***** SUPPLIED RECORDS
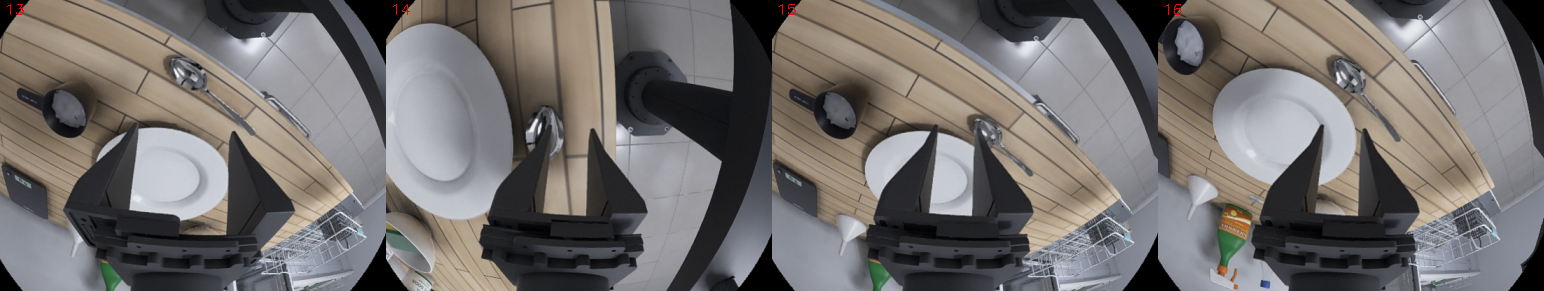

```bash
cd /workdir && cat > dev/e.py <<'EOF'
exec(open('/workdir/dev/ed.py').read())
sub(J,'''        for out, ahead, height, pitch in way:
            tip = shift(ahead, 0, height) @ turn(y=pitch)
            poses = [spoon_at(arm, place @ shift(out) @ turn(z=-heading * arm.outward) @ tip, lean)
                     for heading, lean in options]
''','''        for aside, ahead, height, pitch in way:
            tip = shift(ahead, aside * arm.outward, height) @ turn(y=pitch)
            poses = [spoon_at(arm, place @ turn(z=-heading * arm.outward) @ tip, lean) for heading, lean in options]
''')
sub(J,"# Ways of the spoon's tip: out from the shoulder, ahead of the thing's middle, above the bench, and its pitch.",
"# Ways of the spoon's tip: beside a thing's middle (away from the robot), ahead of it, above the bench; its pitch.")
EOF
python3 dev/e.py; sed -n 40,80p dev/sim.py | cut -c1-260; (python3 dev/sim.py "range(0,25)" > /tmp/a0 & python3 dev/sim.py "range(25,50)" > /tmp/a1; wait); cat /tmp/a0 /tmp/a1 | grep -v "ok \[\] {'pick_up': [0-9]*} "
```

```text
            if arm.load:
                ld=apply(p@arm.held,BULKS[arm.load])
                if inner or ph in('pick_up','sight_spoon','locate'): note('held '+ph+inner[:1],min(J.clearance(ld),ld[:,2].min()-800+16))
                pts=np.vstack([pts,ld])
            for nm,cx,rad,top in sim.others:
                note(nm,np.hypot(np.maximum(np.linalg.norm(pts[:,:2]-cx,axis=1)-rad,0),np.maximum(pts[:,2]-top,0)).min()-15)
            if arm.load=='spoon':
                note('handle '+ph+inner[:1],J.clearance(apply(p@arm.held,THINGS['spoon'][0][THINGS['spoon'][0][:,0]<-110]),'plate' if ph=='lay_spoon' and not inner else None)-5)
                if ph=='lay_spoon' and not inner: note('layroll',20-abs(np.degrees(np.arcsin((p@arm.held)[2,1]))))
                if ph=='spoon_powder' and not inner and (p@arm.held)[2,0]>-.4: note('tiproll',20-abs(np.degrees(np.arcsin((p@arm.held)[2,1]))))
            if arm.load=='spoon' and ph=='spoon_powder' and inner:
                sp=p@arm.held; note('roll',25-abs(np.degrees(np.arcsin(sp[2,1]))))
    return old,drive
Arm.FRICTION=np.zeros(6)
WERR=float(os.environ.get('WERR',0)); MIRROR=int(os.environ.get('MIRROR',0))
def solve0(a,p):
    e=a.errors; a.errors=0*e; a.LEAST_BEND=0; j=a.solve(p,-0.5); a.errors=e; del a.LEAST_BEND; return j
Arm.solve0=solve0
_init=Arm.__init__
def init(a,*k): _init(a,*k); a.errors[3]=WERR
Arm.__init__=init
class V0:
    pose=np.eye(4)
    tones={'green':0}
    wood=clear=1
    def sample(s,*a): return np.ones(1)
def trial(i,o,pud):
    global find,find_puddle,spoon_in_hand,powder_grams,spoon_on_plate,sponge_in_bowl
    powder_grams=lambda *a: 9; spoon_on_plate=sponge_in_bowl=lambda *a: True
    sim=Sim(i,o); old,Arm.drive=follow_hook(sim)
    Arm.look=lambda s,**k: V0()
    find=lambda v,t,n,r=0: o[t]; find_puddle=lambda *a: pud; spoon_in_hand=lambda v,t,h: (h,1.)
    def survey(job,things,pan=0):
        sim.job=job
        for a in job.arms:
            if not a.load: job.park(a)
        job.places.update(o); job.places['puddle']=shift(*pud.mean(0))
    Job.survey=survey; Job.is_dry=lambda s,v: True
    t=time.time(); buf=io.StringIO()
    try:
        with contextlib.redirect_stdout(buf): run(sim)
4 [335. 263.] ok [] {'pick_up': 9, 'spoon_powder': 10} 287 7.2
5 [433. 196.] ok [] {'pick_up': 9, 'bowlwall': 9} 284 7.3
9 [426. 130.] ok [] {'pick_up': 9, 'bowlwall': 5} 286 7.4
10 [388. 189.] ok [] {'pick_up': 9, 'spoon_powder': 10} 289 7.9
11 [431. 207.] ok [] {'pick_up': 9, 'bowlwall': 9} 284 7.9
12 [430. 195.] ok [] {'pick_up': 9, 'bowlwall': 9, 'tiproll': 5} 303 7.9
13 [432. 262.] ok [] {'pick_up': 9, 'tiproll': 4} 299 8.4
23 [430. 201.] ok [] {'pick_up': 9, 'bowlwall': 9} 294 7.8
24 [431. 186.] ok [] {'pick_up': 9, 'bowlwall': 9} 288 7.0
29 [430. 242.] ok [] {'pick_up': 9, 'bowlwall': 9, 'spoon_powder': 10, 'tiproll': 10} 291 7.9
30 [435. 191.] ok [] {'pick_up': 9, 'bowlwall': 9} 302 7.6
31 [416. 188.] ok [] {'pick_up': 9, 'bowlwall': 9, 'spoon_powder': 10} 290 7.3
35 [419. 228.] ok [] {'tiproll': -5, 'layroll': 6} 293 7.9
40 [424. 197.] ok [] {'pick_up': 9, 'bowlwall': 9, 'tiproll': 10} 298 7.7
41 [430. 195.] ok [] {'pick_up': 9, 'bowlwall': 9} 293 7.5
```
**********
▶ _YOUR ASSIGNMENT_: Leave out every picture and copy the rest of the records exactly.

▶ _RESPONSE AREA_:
```bash
cd /workdir && cat > dev/e.py <<'EOF'
exec(open('/workdir/dev/ed.py').read())
sub(J,'''        for out, ahead, height, pitch in way:
            tip = shift(ahead, 0, height) @ turn(y=pitch)
            poses = [spoon_at(arm, place @ shift(out) @ turn(z=-heading * arm.outward) @ tip, lean)
                     for heading, lean in options]
''','''        for aside, ahead, height, pitch in way:
            tip = shift(ahead, aside * arm.outward, height) @ turn(y=pitch)
            poses = [spoon_at(arm, place @ turn(z=-heading * arm.outward) @ tip, lean) for heading, lean in options]
''')
sub(J,"# Ways of the spoon's tip: out from the shoulder, ahead of the thing's middle, above the bench, and its pitch.",
"# Ways of the spoon's tip: beside a thing's middle (away from the robot), ahead of it, above the bench; its pitch.")
EOF
python3 dev/e.py; sed -n 40,80p dev/sim.py | cut -c1-260; (python3 dev/sim.py "range(0,25)" > /tmp/a0 & python3 dev/sim.py "range(25,50)" > /tmp/a1; wait); cat /tmp/a0 /tmp/a1 | grep -v "ok \[\] {'pick_up': [0-9]*} "
```

```text
            if arm.load:
                ld=apply(p@arm.held,BULKS[arm.load])
                if inner or ph in('pick_up','sight_spoon','locate'): note('held '+ph+inner[:1],min(J.clearance(ld),ld[:,2].min()-800+16))
                pts=np.vstack([pts,ld])
            for nm,cx,rad,top in sim.others:
                note(nm,np.hypot(np.maximum(np.linalg.norm(pts[:,:2]-cx,axis=1)-rad,0),np.maximum(pts[:,2]-top,0)).min()-15)
            if arm.load=='spoon':
                note('handle '+ph+inner[:1],J.clearance(apply(p@arm.held,THINGS['spoon'][0][THINGS['spoon'][0][:,0]<-110]),'plate' if ph=='lay_spoon' and not inner else None)-5)
                if ph=='lay_spoon' and not inner: note('layroll',20-abs(np.degrees(np.arcsin((p@arm.held)[2,1]))))
                if ph=='spoon_powder' and not inner and (p@arm.held)[2,0]>-.4: note('tiproll',20-abs(np.degrees(np.arcsin((p@arm.held)[2,1]))))
            if arm.load=='spoon' and ph=='spoon_powder' and inner:
                sp=p@arm.held; note('roll',25-abs(np.degrees(np.arcsin(sp[2,1]))))
    return old,drive
Arm.FRICTION=np.zeros(6)
WERR=float(os.environ.get('WERR',0)); MIRROR=int(os.environ.get('MIRROR',0))
def solve0(a,p):
    e=a.errors; a.errors=0*e; a.LEAST_BEND=0; j=a.solve(p,-0.5); a.errors=e; del a.LEAST_BEND; return j
Arm.solve0=solve0
_init=Arm.__init__
def init(a,*k): _init(a,*k); a.errors[3]=WERR
Arm.__init__=init
class V0:
    pose=np.eye(4)
    tones={'green':0}
    wood=clear=1
    def sample(s,*a): return np.ones(1)
def trial(i,o,pud):
    global find,find_puddle,spoon_in_hand,powder_grams,spoon_on_plate,sponge_in_bowl
    powder_grams=lambda *a: 9; spoon_on_plate=sponge_in_bowl=lambda *a: True
    sim=Sim(i,o); old,Arm.drive=follow_hook(sim)
    Arm.look=lambda s,**k: V0()
    find=lambda v,t,n,r=0: o[t]; find_puddle=lambda *a: pud; spoon_in_hand=lambda v,t,h: (h,1.)
    def survey(job,things,pan=0):
        sim.job=job
        for a in job.arms:
            if not a.load: job.park(a)
        job.places.update(o); job.places['puddle']=shift(*pud.mean(0))
    Job.survey=survey; Job.is_dry=lambda s,v: True
    t=time.time(); buf=io.StringIO()
    try:
        with contextlib.redirect_stdout(buf): run(sim)
4 [335. 263.] ok [] {'pick_up': 9, 'spoon_powder': 10} 287 7.2
5 [433. 196.] ok [] {'pick_up': 9, 'bowlwall': 9} 284 7.3
9 [426. 130.] ok [] {'pick_up': 9, 'bowlwall': 5} 286 7.4
10 [388. 189.] ok [] {'pick_up': 9, 'spoon_powder': 10} 289 7.9
11 [431. 207.] ok [] {'pick_up': 9, 'bowlwall': 9} 284 7.9
12 [430. 195.] ok [] {'pick_up': 9, 'bowlwall': 9, 'tiproll': 5} 303 7.9
13 [432. 262.] ok [] {'pick_up': 9, 'tiproll': 4} 299 8.4
23 [430. 201.] ok [] {'pick_up': 9, 'bowlwall': 9} 294 7.8
24 [431. 186.] ok [] {'pick_up': 9, 'bowlwall': 9} 288 7.0
29 [430. 242.] ok [] {'pick_up': 9, 'bowlwall': 9, 'spoon_powder': 10, 'tiproll': 10} 291 7.9
30 [435. 191.] ok [] {'pick_up': 9, 'bowlwall': 9} 302 7.6
31 [416. 188.] ok [] {'pick_up': 9, 'bowlwall': 9, 'spoon_powder': 10} 290 7.3
35 [419. 228.] ok [] {'tiproll': -5, 'layroll': 6} 293 7.9
40 [424. 197.] ok [] {'pick_up': 9, 'bowlwall': 9, 'tiproll': 10} 298 7.7
41 [430. 195.] ok [] {'pick_up': 9, 'bowlwall': 9} 293 7.5
```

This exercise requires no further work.